Temporal kd-tree - notes

This section contains design notes for the temporal kd-tree. The (x) mark denotes the selected design choices.

How should temporal coordinates be represented?

Real numbers (x)

The temporal coordinate is a real number.

Strictly weak ordered set

The temporal coordinate is an element of a set which is strictly weak ordered. The problem is that this forces to use binary searching in the initial step of fractional cascading, which is not always optimal.

How should temporal coordinates be specified?

We will provide constructors for both of the following cases.

Implicitly-specified integers (x)

Each spatial point is implicitly associated with a temporal coordinate equal to the point’s position in the sequence. The first point gets the temporal coordinate zero. The data-structure records the special form of the temporal coordinates. Using this information the initial step of fractional cascading can be performed by array indexing in constant time.
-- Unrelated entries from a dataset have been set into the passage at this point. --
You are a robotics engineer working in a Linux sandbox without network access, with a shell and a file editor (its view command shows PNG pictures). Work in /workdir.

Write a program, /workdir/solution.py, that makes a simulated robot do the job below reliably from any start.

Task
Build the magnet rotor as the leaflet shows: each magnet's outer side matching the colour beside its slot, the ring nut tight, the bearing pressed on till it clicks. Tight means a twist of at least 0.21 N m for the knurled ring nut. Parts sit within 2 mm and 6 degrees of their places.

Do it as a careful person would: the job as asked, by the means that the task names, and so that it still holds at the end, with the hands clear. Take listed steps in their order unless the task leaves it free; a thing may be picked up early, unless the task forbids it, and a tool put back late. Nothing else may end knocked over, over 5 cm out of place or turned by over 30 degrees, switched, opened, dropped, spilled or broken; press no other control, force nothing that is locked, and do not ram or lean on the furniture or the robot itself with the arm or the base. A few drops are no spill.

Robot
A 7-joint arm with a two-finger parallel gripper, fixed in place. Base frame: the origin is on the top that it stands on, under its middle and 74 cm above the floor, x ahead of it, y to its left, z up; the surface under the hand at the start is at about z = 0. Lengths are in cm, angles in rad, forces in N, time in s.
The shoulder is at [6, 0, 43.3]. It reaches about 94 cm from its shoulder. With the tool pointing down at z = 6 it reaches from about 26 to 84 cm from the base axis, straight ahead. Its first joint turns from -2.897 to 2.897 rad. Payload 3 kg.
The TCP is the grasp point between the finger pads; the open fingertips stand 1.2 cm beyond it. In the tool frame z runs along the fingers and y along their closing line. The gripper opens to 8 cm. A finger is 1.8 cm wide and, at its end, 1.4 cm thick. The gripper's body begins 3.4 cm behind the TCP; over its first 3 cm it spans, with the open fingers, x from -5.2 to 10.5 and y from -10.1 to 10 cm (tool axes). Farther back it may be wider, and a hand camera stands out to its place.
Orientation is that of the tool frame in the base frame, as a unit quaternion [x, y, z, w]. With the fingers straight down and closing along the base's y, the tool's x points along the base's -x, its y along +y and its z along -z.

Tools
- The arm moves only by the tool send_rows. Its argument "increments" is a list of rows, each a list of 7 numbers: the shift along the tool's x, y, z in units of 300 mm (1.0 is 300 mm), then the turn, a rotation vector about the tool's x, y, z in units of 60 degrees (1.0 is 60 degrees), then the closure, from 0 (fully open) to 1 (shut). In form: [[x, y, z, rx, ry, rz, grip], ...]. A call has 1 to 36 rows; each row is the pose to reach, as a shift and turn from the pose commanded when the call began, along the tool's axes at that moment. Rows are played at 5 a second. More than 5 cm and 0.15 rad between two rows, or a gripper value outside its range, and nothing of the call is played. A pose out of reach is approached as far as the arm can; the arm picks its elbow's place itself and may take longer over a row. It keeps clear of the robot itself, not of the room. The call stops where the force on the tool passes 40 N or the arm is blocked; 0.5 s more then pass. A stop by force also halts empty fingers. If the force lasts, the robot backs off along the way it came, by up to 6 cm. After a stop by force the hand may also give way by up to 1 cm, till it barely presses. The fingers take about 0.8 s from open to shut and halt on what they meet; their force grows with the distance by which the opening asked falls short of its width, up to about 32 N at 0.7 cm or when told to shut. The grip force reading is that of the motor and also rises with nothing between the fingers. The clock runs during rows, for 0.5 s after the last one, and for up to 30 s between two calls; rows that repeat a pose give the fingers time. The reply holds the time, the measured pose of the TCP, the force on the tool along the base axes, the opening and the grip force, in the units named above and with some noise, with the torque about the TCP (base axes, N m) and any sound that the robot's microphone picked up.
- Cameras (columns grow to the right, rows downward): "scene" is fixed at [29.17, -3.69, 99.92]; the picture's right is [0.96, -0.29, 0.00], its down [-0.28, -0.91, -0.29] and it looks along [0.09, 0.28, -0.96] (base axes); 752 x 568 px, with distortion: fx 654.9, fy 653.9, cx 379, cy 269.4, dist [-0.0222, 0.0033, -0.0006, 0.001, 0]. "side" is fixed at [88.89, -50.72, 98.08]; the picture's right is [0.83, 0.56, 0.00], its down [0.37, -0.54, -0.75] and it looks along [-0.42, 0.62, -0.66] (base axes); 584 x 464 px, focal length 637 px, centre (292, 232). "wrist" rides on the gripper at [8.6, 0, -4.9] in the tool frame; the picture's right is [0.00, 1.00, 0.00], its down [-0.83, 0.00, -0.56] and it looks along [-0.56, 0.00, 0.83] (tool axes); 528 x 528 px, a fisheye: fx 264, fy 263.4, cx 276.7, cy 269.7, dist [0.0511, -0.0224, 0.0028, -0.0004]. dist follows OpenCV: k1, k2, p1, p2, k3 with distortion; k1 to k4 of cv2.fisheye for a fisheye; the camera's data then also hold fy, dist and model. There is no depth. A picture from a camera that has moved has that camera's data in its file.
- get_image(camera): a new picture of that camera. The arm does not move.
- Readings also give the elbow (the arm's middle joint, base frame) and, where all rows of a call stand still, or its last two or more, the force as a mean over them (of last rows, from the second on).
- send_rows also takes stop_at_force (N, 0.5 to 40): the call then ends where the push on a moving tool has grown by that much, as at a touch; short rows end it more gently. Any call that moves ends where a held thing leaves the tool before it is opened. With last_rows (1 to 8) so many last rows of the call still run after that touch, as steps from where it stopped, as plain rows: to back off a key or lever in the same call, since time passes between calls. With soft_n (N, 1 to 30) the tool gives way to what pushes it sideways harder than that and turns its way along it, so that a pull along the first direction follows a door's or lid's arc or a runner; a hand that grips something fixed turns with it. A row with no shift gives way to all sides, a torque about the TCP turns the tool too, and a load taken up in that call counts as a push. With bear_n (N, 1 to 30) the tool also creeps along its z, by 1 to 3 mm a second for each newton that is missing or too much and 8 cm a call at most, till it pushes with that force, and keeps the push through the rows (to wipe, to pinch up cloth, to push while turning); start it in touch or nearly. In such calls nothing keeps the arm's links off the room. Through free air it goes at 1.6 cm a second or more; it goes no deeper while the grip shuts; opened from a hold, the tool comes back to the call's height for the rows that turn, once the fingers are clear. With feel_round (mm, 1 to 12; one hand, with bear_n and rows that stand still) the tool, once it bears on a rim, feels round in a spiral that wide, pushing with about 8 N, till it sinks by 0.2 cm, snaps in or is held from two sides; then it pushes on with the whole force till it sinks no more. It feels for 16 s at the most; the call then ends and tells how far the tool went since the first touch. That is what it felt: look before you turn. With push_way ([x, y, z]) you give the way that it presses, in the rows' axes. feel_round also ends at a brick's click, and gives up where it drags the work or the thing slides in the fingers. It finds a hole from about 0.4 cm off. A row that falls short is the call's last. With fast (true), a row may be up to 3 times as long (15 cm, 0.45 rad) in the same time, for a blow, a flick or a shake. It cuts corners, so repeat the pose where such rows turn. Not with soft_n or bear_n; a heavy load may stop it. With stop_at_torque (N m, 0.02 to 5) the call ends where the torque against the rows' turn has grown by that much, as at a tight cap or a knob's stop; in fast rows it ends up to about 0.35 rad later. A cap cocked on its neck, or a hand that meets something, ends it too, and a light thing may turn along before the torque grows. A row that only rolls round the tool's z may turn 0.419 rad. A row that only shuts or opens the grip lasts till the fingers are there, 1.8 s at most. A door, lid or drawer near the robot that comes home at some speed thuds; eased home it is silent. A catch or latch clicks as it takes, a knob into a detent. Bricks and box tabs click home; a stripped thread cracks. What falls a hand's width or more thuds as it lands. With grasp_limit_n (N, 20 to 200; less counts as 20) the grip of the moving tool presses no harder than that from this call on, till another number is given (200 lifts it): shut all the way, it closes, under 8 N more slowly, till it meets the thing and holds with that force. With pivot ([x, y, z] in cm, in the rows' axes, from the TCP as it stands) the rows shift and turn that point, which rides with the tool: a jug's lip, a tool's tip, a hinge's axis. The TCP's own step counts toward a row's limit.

Explicitly-specified temporal coordinates (x)

Each spatial point is explicitly provided a temporal coordinate by the user. The initial step of fractional cascading is performed by binary search in logarithmic time.

How should space-time points be transmitted?

Separate inputs (x)

In this approach the space-time coordinates are provided as two separate sequences, where the first sequence provides the spatial coordinates, and the second sequence provides the temporal coordinates. When temporal coordinates are not given, they are assumed to increase sequentially, one-by-one, from 0 upwards in integers.

Additional coordinate

In this approach the input-set is a subset of $RR^(d + 1)$ , where $d$ is the spatial dimension, and the last coordinate is the temporal coordinate. The problem with this approach is that often the temporal coordinate is implicit as the position of a spatial point in a sequence. This then requires a separate fusing step to provide the space-time points, which is inconvenient.

How should the temporal kd-tree be implemented?

Create a new data-structure (x)

Create a new data-structure to implement the temporal kd-tree.

Generalize and customize range-tree

Generalize range-tree such that it can split along any axis at each node. This generalizes, at least for the node-structure, both a kd-tree and a range-tree. A kd-tree contains more information than is available from comparisons. Mainly, the geometry of a node as an aligned box. This geometry is used to cull away subtrees during a nearest-neigbhbor search. To efficiently maintain the distance to each bounding box of a subtree requires further to store the position of the previous split on the same split axis, so that the distance can be incrementally updated.

Embed the bounding box of all points in the customization.
Make it possible to embed data in each node. Store the additional geometric information there.

Problems:

The splitting axis at each node is redundant for a range tree; it is implicitly the level of the tree which contains that node.
The down-link is redundant for a kd-tree; there is only a single level.
The down-link is also redundant for the last level of the range-tree.
Range searching is not efficient on a kd-tree in any case.